Lembro
como se fosse hoje. Era uma fria manhã, naquele dia 29 de junho de 1958. Lá
fora uma chuva fininha teimava em cair, forçando a que se permanecesse dentro
de casa. Lá na distante Suécia era de tarde. Uma tarde de decisão. O Brasil,
pela segunda vez disputaria uma final de Copa do Mundo.

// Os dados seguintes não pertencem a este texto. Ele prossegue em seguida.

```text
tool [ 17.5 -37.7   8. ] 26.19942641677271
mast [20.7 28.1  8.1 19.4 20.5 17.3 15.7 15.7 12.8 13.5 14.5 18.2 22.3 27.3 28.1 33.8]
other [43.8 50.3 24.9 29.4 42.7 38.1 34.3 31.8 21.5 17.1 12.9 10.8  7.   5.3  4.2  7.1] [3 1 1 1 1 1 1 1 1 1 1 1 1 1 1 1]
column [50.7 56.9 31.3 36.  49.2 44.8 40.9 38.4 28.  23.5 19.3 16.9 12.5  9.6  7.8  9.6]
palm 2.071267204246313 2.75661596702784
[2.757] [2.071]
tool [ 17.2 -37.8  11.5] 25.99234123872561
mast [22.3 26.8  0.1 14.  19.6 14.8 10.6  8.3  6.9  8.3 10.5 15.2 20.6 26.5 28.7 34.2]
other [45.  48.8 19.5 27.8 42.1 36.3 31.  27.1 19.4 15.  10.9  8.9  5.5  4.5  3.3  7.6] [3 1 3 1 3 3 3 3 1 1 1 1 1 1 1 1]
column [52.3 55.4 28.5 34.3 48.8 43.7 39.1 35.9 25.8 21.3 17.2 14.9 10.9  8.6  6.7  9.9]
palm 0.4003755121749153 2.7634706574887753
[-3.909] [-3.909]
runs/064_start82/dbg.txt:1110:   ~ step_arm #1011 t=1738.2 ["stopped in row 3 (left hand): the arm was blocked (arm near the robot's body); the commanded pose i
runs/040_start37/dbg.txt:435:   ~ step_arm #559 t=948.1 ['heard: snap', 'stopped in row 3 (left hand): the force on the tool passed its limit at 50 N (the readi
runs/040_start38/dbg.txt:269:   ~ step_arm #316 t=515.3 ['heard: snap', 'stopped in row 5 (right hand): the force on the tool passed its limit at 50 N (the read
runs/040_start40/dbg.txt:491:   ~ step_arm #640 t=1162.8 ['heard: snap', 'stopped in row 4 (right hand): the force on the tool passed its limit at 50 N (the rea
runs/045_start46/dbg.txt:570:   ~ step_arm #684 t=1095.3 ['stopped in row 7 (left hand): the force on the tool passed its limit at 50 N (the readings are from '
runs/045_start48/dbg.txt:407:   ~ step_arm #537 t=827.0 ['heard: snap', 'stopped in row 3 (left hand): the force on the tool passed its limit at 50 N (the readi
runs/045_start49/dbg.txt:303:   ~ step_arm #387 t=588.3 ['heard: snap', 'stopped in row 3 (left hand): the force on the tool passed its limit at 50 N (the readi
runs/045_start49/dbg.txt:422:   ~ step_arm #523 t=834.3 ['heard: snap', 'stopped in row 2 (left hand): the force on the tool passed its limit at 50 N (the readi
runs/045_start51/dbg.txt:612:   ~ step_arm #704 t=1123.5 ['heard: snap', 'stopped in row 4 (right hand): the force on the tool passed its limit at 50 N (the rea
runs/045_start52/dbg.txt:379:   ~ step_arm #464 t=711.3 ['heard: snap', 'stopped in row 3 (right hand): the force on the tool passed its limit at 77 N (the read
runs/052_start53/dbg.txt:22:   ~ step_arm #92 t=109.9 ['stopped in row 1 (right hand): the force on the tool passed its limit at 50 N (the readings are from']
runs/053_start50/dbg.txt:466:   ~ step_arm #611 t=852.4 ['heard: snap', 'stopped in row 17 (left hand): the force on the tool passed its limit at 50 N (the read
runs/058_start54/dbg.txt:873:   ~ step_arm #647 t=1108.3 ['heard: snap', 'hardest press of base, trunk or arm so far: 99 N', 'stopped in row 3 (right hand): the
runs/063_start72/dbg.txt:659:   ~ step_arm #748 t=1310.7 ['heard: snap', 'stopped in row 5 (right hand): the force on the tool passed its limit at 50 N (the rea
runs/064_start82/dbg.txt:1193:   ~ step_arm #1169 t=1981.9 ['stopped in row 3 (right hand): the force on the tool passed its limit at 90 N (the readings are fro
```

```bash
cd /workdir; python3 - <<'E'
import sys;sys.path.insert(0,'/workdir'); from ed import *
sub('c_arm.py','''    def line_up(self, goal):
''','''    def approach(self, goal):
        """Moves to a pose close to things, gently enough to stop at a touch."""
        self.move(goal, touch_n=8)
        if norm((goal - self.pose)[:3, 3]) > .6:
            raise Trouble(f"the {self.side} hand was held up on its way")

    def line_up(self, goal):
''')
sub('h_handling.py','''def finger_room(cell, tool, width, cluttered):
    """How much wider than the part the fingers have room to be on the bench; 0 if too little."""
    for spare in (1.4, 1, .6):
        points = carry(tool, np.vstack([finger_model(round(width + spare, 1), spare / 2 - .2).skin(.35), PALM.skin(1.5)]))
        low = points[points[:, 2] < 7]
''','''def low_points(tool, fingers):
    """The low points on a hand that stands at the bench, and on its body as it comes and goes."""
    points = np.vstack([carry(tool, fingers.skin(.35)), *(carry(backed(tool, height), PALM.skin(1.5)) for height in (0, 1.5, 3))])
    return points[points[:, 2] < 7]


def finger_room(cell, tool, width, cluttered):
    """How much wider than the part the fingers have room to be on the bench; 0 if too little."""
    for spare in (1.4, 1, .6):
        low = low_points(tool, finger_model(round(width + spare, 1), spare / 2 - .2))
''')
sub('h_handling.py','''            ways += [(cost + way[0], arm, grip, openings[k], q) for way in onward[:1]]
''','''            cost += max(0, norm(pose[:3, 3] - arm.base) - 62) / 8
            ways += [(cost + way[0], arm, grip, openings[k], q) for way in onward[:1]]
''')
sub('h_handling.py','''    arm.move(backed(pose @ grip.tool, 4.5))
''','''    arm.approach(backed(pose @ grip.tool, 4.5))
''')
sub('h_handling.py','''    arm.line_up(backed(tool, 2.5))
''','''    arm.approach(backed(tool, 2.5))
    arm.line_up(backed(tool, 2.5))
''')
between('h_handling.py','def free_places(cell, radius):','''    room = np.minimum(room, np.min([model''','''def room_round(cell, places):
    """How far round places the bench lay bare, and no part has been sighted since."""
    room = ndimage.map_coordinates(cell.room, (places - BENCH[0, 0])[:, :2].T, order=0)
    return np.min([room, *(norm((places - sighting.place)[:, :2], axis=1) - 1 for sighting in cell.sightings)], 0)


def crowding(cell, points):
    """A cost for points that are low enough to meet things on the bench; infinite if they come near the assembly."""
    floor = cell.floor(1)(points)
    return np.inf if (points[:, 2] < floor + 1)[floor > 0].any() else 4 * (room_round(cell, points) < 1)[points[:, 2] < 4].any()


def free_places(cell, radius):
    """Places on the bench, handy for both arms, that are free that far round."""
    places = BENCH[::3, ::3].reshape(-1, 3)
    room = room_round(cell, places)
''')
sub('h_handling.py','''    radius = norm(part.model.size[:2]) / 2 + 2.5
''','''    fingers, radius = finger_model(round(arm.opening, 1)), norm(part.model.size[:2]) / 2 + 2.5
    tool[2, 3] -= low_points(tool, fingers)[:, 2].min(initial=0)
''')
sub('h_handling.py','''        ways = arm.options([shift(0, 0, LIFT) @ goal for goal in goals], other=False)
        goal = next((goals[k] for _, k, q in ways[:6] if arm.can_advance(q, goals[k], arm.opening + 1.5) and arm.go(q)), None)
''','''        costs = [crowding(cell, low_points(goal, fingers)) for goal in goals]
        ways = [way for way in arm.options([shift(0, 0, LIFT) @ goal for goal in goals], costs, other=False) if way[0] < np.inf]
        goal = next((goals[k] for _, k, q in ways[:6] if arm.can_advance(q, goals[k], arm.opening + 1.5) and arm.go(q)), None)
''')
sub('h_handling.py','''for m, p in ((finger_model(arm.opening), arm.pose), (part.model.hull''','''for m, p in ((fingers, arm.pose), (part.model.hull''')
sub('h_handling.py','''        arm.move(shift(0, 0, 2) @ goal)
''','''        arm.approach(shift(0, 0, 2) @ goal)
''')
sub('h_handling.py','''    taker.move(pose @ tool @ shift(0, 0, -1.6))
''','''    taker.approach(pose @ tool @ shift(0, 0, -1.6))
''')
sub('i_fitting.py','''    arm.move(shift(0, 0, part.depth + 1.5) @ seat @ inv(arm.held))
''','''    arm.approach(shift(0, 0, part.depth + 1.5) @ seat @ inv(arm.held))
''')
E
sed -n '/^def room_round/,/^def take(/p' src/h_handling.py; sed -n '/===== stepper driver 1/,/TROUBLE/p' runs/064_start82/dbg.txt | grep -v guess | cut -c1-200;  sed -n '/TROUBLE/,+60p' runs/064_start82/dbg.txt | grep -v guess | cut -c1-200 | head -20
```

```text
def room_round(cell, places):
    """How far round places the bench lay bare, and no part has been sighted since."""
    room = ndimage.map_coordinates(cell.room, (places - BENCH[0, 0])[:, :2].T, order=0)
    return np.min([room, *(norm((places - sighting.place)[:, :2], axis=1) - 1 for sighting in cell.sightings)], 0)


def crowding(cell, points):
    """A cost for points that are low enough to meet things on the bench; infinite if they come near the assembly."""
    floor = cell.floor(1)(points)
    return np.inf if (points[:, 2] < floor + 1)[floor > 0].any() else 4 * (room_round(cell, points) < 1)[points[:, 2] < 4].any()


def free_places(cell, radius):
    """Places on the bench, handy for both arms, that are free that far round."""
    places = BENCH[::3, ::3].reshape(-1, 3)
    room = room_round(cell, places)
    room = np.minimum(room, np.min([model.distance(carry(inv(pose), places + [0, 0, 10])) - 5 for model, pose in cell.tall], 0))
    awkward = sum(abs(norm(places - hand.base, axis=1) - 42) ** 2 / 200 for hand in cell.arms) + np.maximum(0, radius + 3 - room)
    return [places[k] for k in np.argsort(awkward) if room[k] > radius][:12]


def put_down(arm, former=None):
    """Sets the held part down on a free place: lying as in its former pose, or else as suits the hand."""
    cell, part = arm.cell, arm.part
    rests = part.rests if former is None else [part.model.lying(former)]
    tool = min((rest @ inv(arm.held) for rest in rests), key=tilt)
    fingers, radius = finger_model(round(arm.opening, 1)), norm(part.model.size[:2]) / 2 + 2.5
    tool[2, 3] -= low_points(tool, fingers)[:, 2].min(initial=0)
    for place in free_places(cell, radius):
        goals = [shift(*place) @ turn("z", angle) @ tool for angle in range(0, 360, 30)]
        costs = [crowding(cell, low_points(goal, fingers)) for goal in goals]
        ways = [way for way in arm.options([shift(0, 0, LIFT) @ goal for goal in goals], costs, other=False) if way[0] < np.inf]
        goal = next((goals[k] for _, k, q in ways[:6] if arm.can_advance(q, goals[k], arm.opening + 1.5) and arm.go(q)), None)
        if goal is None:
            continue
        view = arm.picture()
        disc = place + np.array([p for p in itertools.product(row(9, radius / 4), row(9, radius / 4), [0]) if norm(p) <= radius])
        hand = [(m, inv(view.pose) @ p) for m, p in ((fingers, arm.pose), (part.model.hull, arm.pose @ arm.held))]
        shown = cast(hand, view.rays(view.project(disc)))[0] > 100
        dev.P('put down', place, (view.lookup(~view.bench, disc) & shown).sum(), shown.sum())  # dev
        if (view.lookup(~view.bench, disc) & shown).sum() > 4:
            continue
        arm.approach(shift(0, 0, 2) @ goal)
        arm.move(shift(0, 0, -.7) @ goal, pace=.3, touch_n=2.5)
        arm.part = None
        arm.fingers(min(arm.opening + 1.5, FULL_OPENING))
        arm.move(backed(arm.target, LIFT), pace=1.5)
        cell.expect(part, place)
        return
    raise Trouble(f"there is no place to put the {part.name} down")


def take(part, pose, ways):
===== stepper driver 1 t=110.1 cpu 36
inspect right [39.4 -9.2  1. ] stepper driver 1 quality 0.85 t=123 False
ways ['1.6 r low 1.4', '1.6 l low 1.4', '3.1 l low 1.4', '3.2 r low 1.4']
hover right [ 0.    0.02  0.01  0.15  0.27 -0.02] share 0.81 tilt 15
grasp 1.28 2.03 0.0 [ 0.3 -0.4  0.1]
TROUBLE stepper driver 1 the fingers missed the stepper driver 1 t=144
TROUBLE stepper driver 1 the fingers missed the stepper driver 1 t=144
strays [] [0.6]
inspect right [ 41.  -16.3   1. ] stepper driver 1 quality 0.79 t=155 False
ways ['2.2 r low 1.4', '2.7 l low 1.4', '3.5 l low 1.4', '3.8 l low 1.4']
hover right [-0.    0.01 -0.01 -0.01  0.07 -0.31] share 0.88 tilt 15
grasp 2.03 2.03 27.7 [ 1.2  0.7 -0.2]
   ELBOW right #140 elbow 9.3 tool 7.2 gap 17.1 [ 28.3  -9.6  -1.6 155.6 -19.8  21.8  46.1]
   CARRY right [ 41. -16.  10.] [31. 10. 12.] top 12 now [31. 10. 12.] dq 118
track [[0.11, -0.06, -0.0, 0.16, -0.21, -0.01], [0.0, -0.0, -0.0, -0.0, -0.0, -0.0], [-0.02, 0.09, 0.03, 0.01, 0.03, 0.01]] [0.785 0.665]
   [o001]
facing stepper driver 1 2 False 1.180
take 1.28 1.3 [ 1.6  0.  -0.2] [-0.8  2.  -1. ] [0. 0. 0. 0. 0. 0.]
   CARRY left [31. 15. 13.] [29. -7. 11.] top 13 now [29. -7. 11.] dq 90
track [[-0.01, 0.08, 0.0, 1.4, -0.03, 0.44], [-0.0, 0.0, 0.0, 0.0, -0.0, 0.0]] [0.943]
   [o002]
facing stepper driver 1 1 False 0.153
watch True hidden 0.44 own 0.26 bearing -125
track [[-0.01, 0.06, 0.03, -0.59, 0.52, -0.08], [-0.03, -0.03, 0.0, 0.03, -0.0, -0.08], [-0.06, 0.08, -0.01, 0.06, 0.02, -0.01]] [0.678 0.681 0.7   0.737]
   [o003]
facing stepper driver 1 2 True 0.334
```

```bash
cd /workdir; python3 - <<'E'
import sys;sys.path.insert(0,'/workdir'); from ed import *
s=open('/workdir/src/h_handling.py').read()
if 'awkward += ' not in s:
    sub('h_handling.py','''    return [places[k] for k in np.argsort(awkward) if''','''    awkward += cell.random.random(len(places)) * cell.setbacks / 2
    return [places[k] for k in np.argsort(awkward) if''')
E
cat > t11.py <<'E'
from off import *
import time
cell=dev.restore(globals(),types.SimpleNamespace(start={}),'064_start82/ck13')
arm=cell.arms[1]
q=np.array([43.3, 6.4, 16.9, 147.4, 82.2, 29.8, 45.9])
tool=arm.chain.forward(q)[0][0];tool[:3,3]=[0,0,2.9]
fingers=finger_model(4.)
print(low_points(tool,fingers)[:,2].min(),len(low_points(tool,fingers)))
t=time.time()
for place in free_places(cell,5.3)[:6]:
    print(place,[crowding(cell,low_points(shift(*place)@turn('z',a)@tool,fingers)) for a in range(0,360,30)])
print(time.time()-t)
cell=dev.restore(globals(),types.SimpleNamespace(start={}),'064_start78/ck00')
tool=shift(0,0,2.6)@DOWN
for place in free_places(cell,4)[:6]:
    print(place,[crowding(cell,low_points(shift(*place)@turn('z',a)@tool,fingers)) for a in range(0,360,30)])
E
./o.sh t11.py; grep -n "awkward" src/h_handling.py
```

A primeira nos deixou
uma triste lembrança, quando os uruguaios comandados por Obdúlio Varela nos ganharam de 2 X 1 em pleno Maracanã.
Que
saudade daquele dia 29. Até pelo fato de que eu era ainda um garoto, apenas 17
anos, morando na pequena e querida Dom Pedrito (RS) que me viu nascer. Sobre a
mesinha do quarto um rádio de luz, se bem me recordo da marca “Orbiphon”, ou
coisa parecida. Rádio de pilha não existia. Televisão naquela época era coisa
de cinema, ainda muito distante da província. As transmissões radiofônicas não
tinham a qualidade de som de hoje. Embora os verdadeiros milagres que as
emissoras faziam, o som era uma mistura de ruídos que às vezes chegavam mais
alto que as vozes dos locutores.
Na
Rádio Guaíba, de Porto Alegre, a primeira emissora do Rio Grande do Sul a
transmitir uma Copa do Mundo fora do país, o narrador era o saudoso Mendes
Ribeiro. Nas emissoras do Rio de Janeiro e São Paulo, profissionais notáveis
como Oduvaldo Cozzi, Jorge Cury, Antônio Cordeiro, Pedro Luiz, Edson Leite e
Fiori Gigliotti. Foi nas vozes deles que ouvi todos os jogos do selecionado
brasileiro.
A
Seleção de 1958 era bem diferente das recentes de Parreira e Dunga. Existiam
craques de verdade. A torcida sentia desde o primeiro jogo que algo de
grandioso estava por acontecer. Pela primeira vez em sua história, a Copa do
Mundo fez justiça ao melhor, ao mais forte, ao mais entusiasmado e categorizado
time de futebol. A Copa não repetiu 1950, quando a força e a garra uruguaia
derrotaram a técnica brasileira. Nem 1954, quando a máquina húngara foi
desmontada pela organização alemã. Não. A Copa foi para as mãos de quem a
cortejou melhor, de quem a cativou através de jogadores sensacionais, dribles
estonteantes e gols fantásticos.
No
jogo final em 29 de junho de 1958 o Brasil passou por uma experiência inédita
naquela Copa. Pela primeira vez enfrentou um placar adverso, já que a Suécia
fez 1 X 0 logo aos 4 minutos, numa jogada em que Liedholm envolveu toda a nossa
defesa, enganou o goleiro Gilmar com um belo drible de corpo, para depois
colocar a bola no fundo da rede.
Nem
deu tempo para se pensar em nova frustração. Aos 9 minutos, Garrincha deu um
passe certeiro para Vavá que fechou pelo meio e empatou o jogo. Aos 31 minutos
a repetição da jogada. Garrincha recebeu a bola de Didi pela direita, driblou
Borjersson e Axbon e deixou Vavá na cara do gol para fazer 2 X 1. Fim de
primeiro tempo com vantagem brasileira, no placar, na técnica e na raça.
Veio
o segundo tempo. Aos 10 minutos, Pelé marcou seu primeiro gol no jogo e o
terceiro do Brasil. Um golaço. Recebeu a bola de Didi pelo centro de campo,
driblou dois adversários fazendo embaixada e jogando o corpo para a esquerda.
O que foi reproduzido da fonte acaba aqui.